The production company employed Blackmagic's URSA Cine Immersive digital film camera to capture this year's event

In a new film made for Apple Vision Pro, audiences can experience President Macron’s point of view during this summer’s Bastille Day celebrations.

During this year’s event, the French production company spent the day at the side of President Macron, capturing the celebration with Blackmagic URSA Cine Immersive digital film camera.

Audiences can hear President Macron’s narration as they journey from the Élysée Palace to the Place de la Concorde and down the Champs-Élysées.

“The concept was simple: to let the French experience Bastille Day as never before, right alongside the President,” said director Frank-David Cohen. “Apple Immersive Video set the format, and Blackmagic’s workflow made it practical to deliver. Together they allowed us to take viewers inside places normally off limits, as if teleported into the scene.”

Immersive Flashback had to work with France Télévisions so that the immersive rigs didn’t appear on screen during the live broadcast.

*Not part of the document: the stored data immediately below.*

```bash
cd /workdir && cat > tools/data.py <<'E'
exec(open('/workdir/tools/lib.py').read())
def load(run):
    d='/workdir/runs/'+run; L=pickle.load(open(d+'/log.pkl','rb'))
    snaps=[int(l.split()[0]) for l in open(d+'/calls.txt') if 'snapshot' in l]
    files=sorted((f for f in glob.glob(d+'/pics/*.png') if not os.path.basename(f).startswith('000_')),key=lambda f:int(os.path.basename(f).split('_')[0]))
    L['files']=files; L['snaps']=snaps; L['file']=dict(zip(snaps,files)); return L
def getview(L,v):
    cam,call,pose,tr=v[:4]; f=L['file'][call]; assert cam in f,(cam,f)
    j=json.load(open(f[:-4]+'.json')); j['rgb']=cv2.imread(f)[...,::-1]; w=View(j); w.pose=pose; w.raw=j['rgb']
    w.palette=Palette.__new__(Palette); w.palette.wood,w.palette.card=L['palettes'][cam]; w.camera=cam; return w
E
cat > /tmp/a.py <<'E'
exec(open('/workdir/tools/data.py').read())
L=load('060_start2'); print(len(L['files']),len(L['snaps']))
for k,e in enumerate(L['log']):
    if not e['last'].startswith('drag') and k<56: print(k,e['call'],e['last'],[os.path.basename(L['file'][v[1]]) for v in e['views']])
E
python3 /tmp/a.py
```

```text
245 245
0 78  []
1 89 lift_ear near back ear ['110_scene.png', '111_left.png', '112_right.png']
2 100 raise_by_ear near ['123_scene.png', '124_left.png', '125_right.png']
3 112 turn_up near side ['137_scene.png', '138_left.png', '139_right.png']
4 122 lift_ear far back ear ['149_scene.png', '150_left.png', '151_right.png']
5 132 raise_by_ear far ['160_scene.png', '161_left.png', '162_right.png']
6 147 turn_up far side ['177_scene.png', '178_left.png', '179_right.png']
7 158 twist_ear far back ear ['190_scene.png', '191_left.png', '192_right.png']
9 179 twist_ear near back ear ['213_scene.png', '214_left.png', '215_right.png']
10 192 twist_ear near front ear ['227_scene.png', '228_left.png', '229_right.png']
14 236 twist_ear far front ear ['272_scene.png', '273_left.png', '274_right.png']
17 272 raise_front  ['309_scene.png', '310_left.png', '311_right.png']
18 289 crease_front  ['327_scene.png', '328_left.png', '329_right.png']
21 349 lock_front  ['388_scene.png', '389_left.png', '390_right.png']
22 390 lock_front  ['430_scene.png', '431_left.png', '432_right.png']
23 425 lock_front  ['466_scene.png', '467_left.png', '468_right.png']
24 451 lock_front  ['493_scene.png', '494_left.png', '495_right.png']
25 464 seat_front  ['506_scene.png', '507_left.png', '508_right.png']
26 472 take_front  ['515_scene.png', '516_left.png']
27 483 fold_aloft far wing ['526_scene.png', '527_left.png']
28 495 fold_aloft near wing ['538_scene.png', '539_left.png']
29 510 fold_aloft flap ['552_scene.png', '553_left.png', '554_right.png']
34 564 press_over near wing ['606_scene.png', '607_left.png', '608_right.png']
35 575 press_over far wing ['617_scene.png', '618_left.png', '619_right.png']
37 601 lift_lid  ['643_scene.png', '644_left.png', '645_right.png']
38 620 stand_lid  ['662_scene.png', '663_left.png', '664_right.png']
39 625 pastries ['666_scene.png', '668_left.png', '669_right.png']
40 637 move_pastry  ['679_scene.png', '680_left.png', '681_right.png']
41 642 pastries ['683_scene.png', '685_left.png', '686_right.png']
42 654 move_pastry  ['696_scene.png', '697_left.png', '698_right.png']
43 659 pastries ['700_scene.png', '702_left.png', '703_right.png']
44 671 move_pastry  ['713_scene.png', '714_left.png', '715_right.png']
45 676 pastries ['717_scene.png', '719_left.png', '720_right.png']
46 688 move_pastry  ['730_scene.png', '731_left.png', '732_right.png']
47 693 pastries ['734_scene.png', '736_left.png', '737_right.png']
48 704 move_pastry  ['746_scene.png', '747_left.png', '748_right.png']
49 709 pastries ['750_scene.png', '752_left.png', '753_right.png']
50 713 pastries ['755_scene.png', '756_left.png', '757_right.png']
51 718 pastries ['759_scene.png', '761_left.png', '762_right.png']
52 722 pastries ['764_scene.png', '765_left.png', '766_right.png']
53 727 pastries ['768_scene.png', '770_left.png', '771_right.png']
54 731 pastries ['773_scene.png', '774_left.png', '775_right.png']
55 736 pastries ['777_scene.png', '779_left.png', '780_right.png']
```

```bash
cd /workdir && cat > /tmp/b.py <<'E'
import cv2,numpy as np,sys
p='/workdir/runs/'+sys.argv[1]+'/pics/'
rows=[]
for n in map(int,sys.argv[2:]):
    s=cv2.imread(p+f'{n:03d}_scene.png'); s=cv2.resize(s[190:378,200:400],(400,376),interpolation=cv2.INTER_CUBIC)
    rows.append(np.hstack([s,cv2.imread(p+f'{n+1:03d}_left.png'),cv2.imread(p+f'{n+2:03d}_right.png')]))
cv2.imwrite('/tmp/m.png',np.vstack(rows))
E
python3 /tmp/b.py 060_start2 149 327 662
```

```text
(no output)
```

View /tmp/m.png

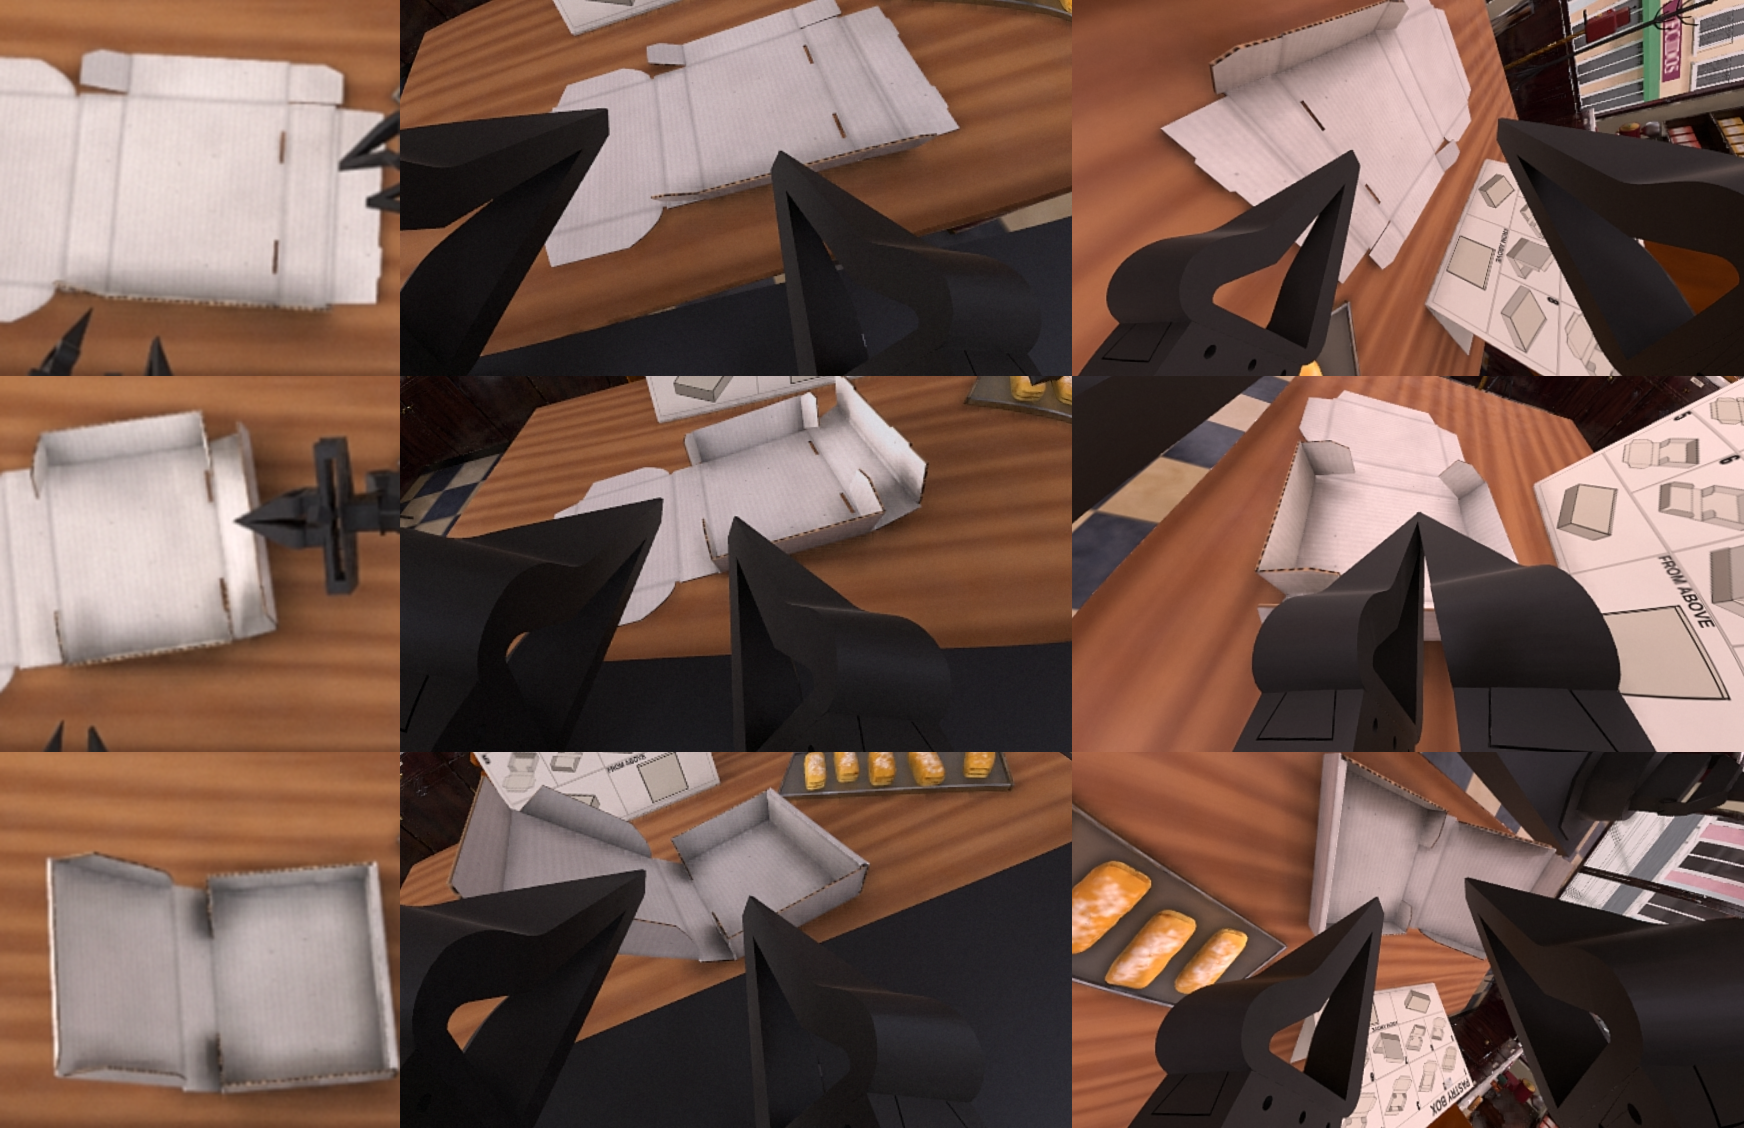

“Previously immersive shoots meant staging carefully, because the workflows couldn’t handle surprises,” Cohen explained. “At the Élysée, we had to move straight from office interiors into daylight with no time to adjust. With Blackmagic RAW we could keep rolling, knowing those transitions could be managed in post without breaking the workflow.

“With the URSA Cine Immersive and its DaVinci Resolve workflow, capture was native and the process was almost as simple as 2D.”

Each camera carried ambisonic recording to match the viewer’s perspective, supported by traditional microphones for voices or effects further away. “The camera became both our eyes and our ears,” Cohen said.

Post production was completed in DaVinci Resolve Studio, combining editing, grading and spatial sound in one environment, with the final sound mix carried out by Studio 31dB, a team specialising in spatial audio. “Resolve’s integration meant we could handle everything in one place. Fairlight gave us spatial mixing at a level sometimes better than dedicated tools,” Cohen added.

The film is now available for viewing on Apple Vision Pro at the Maison Élysée.